Por montera

Mariló Montero

Entre el cielo y el infierno

SE llevan a la mina de San José a un puñado de expertos de la NASA. Quieren tratar el rescate de los 33 mineros chilenos como si se les hubiera quedado atascado en el espacio a uno de sus astronautas. La asociación de la inteligencia sideral parecería legítima, pero es comparar la subida al cielo con la bajada al infierno. Como si el infierno y el cielo tuvieran algo en común. Ambos son espacios alejados de la Tierra donde habitan espíritus desconocidos.

En el descubrimiento del espacio hemos llegado a conquistar pequeñas piedras flotantes en la oscuridad iluminada por astros bautizados sólo para nuestra orientación. Como un paseo de Pulgarcito para poder regresar en su caminar desconfiado de la mano de un traidor. ¿El destino? Sí, el destino premeditado y el inesperado. Al cielo se le ha tratado con el respeto con el que se llama a la casa de un dios. O de Dios. Pero con el demonio no tenemos tanta confianza. ¿Quién ha pedido algo al demonio sin una deuda inmortal? Nirvana no es el fuego eterno. En el cielo están los ángeles, la gloria, tus estrellas con sus RIP personalizados. En el cementerio astronómico buscamos la esperanza de la vida con indicios de agua. ¿Qué tenemos en el infierno? Fuego. La maldad y cuatro garbanzos como compensación al temido castigo eterno.

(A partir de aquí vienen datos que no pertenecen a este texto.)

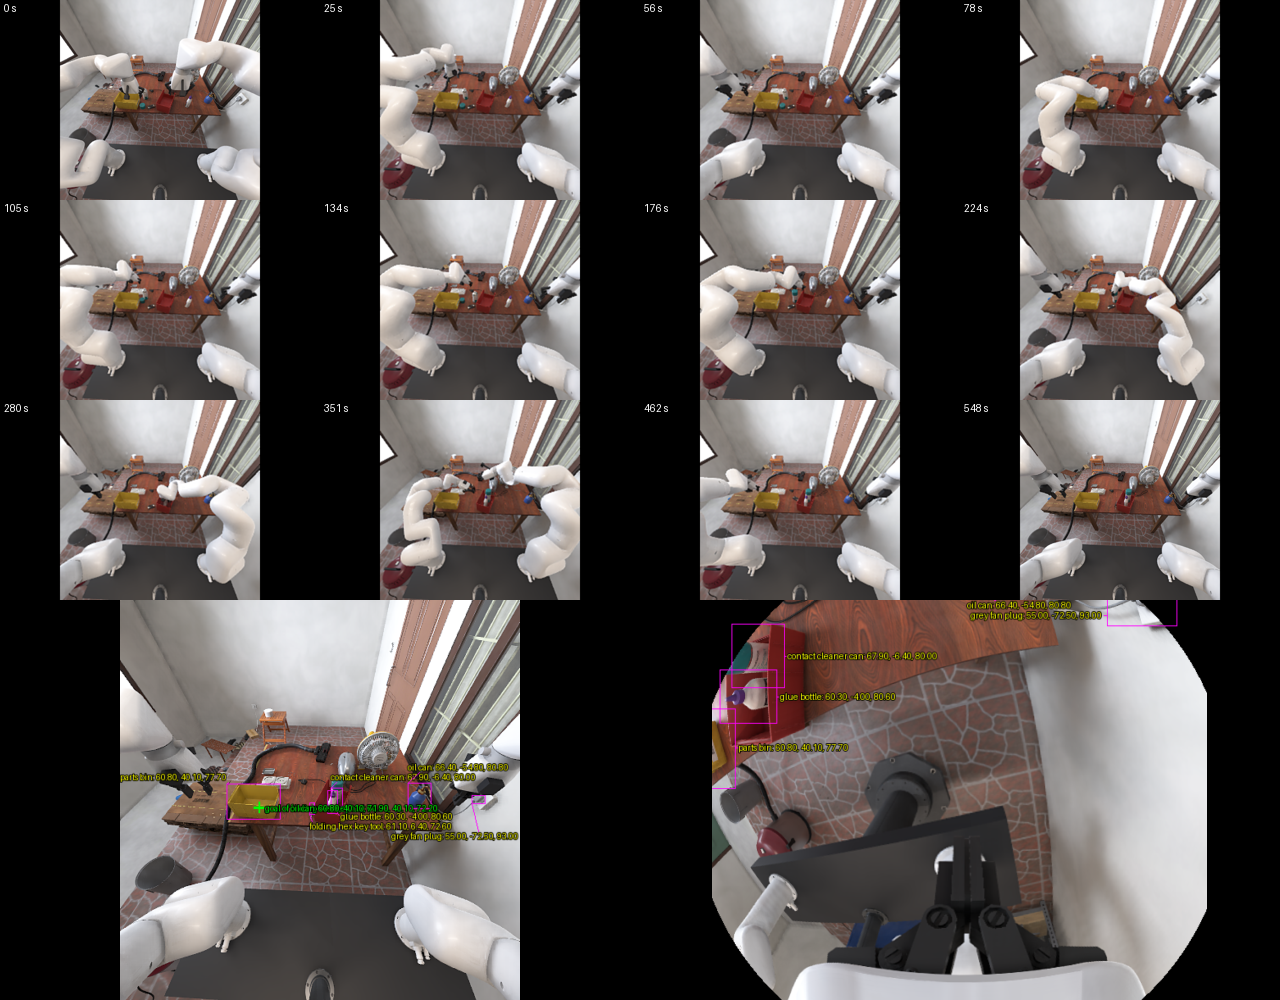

Ahí están los 33. Con la esperanza de estar en un infierno amable, seráfico, del que les separan setecientos metros de una materia que es la tierra por la que caminan sus familias unidas por un cordón umbilical tan frágil y breve como un minuto de charla. La emoción de escuchar hablar a un astronauta desde el espacio nada tiene de comparable con las voces de los hombres que están atrapados bajo tierra en esa mina del demonio. ¿Por qué? Porque la voz desde el espacio es la conquista de un mundo en el que pensamos que hay vida y más inteligente. Pero cuando escuchamos la voz de los enterrados en vida, escuchamos la de ultratumba que resuena por la asociación natural que nos indica que no hay más voces bajo tierra que las que han muerto. En el universo bajo tierra tan sólo hay unos hoyos en los que horadar cobre y minerales por los que siguen muriendo por cuatro miserables pesos. Nada que comparar con el sueldo de un astronauta, entronizado en los libros de historia por mucho que sea el enésimo en haber servido de cobaya extraterrestre. Los mineros de Chile no tienen monos espaciales, ni divertidas comidas minimizadas, como tampoco despiertan la curiosidad de dónde van a parar sus excrementos. Los astronautas arrancan del edén sabiduría y soluciones para los terrícolas. ¿Qué lección desclavarán de los senos del infierno estos 33 hombres? ¿La dignificación de las minas? ¿O nos conformamos con su supervivencia?